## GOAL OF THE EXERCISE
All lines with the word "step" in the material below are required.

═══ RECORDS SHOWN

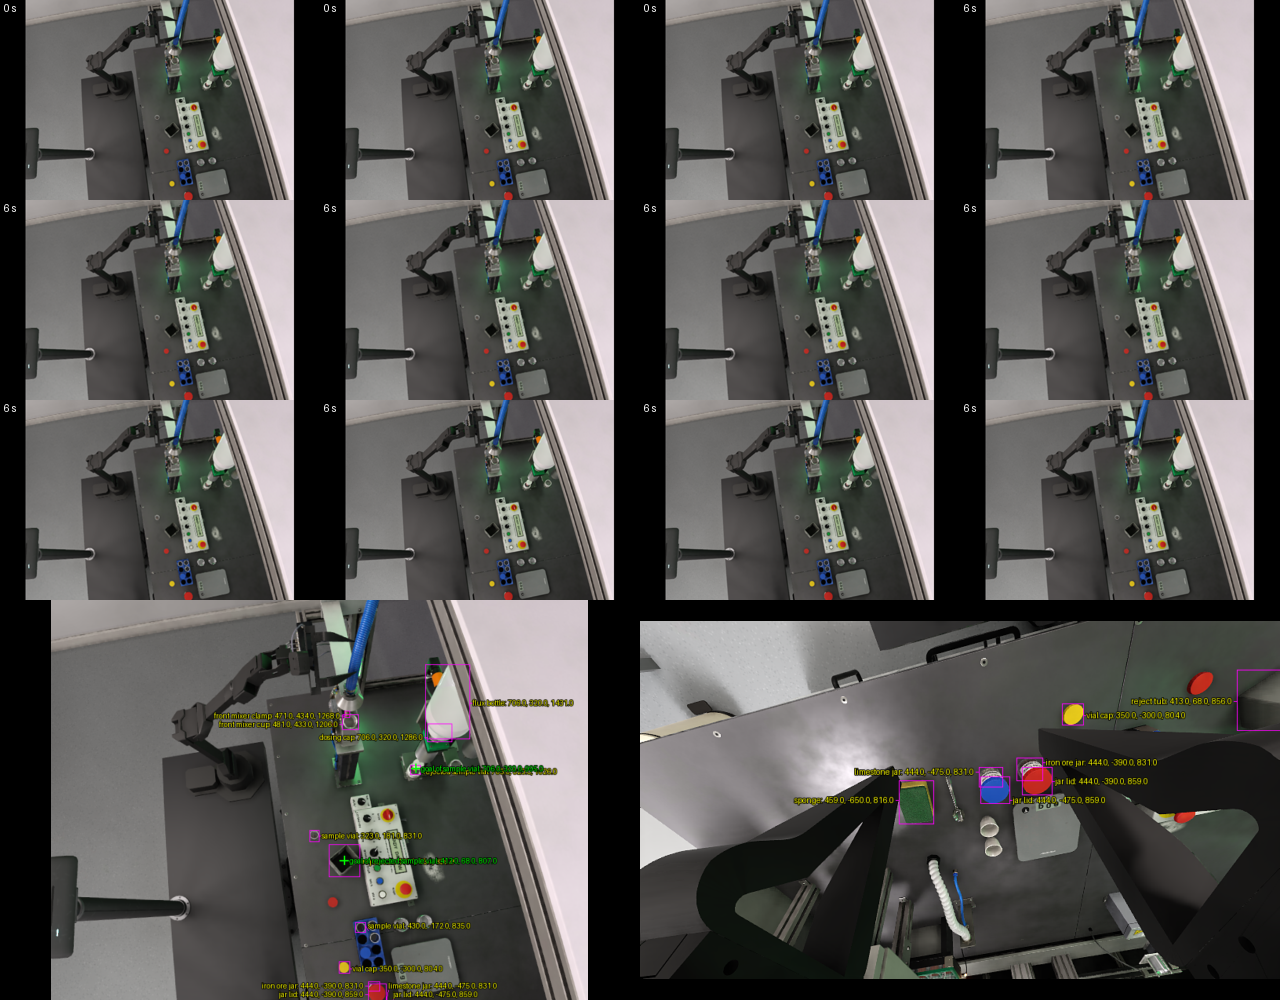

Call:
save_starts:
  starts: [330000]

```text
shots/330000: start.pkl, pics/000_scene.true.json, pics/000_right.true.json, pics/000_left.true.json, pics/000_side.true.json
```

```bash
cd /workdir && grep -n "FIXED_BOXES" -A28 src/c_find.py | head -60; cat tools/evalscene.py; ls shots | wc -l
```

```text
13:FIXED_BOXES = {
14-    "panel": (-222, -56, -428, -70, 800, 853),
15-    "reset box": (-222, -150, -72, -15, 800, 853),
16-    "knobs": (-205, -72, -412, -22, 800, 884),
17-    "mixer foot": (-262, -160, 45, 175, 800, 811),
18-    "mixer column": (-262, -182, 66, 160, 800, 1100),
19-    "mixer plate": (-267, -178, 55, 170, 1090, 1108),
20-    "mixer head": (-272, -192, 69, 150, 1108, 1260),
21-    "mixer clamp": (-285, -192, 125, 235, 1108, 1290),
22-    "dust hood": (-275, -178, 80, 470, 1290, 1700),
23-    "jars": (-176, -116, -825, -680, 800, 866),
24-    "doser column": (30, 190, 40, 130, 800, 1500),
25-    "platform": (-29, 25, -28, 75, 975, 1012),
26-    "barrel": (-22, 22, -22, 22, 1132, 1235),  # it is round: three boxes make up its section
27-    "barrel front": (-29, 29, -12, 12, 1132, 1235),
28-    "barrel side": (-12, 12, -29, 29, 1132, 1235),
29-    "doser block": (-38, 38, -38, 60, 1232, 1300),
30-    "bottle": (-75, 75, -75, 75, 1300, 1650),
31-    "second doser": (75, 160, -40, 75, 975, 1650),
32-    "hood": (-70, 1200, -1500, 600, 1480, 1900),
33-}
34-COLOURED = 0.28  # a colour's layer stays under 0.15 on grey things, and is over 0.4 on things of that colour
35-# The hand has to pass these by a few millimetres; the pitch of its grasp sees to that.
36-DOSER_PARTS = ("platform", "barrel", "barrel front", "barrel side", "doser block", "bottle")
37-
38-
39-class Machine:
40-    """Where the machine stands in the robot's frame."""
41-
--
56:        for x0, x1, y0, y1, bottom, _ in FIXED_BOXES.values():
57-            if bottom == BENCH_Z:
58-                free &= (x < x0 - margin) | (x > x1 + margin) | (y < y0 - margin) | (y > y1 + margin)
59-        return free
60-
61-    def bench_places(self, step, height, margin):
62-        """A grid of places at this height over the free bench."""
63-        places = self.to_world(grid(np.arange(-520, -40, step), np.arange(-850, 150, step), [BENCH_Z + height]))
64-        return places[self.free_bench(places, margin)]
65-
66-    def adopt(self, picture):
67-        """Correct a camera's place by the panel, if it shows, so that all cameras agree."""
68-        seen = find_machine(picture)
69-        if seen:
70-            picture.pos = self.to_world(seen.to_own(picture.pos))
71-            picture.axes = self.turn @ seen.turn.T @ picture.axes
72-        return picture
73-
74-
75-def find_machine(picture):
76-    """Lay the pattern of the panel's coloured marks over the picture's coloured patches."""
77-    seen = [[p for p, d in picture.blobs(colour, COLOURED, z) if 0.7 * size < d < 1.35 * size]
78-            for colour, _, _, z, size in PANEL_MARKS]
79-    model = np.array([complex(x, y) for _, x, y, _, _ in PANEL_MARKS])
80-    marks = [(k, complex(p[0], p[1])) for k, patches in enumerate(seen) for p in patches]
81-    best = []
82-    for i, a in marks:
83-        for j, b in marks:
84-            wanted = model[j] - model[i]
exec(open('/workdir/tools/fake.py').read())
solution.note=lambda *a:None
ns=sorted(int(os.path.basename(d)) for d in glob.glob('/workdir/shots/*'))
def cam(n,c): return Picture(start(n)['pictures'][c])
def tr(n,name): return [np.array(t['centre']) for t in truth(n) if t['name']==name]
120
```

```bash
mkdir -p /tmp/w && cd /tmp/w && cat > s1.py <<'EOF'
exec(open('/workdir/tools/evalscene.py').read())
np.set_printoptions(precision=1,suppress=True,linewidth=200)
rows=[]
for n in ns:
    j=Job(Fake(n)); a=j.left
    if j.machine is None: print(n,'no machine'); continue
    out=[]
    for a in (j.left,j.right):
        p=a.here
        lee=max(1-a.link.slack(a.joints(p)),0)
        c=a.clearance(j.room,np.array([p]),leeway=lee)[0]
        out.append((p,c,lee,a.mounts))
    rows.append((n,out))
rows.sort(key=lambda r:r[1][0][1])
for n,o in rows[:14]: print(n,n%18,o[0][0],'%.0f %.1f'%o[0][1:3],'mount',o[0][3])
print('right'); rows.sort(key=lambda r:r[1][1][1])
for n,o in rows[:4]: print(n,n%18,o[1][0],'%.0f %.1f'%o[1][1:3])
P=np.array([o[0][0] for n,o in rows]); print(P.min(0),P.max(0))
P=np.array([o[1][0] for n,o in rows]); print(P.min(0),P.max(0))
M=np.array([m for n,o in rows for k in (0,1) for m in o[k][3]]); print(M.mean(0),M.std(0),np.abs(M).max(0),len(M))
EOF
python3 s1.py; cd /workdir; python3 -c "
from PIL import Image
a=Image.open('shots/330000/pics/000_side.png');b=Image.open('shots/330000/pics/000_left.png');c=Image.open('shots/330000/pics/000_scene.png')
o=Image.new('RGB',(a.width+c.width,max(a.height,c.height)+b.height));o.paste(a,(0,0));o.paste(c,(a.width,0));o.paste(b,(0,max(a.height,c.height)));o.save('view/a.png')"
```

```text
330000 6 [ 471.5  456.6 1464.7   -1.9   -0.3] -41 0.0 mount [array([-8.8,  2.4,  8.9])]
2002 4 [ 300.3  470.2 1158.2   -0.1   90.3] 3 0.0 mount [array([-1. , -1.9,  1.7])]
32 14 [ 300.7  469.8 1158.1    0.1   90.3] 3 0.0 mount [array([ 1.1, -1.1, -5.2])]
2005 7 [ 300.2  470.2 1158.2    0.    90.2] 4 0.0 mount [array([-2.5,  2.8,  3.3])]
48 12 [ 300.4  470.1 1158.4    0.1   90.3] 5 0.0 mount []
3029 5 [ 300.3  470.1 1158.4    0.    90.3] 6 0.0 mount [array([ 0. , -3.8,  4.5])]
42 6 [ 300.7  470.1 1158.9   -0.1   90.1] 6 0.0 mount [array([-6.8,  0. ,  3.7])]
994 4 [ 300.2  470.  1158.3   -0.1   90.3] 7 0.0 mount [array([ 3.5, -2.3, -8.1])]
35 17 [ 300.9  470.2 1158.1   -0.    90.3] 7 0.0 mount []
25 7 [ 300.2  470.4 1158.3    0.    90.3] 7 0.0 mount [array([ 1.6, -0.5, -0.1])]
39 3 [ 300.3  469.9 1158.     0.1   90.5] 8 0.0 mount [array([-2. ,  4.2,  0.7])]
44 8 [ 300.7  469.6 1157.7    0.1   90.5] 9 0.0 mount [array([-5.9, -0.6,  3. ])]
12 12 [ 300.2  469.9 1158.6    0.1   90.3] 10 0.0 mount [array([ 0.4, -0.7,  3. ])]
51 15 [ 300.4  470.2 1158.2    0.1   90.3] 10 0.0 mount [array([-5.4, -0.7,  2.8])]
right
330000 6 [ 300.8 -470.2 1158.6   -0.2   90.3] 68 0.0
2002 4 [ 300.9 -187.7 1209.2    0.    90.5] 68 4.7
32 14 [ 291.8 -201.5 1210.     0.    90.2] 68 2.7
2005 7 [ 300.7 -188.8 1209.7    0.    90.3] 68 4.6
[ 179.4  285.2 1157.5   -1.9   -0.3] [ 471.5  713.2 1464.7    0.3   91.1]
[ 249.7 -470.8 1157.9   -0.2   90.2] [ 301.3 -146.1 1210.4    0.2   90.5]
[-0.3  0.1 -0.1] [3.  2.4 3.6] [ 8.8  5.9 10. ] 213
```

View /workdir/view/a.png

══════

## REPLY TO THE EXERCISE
61-    def bench_places(self, step, height, margin):
63-        places = self.to_world(grid(np.arange(-520, -40, step), np.arange(-850, 150, step), [BENCH_Z + height]))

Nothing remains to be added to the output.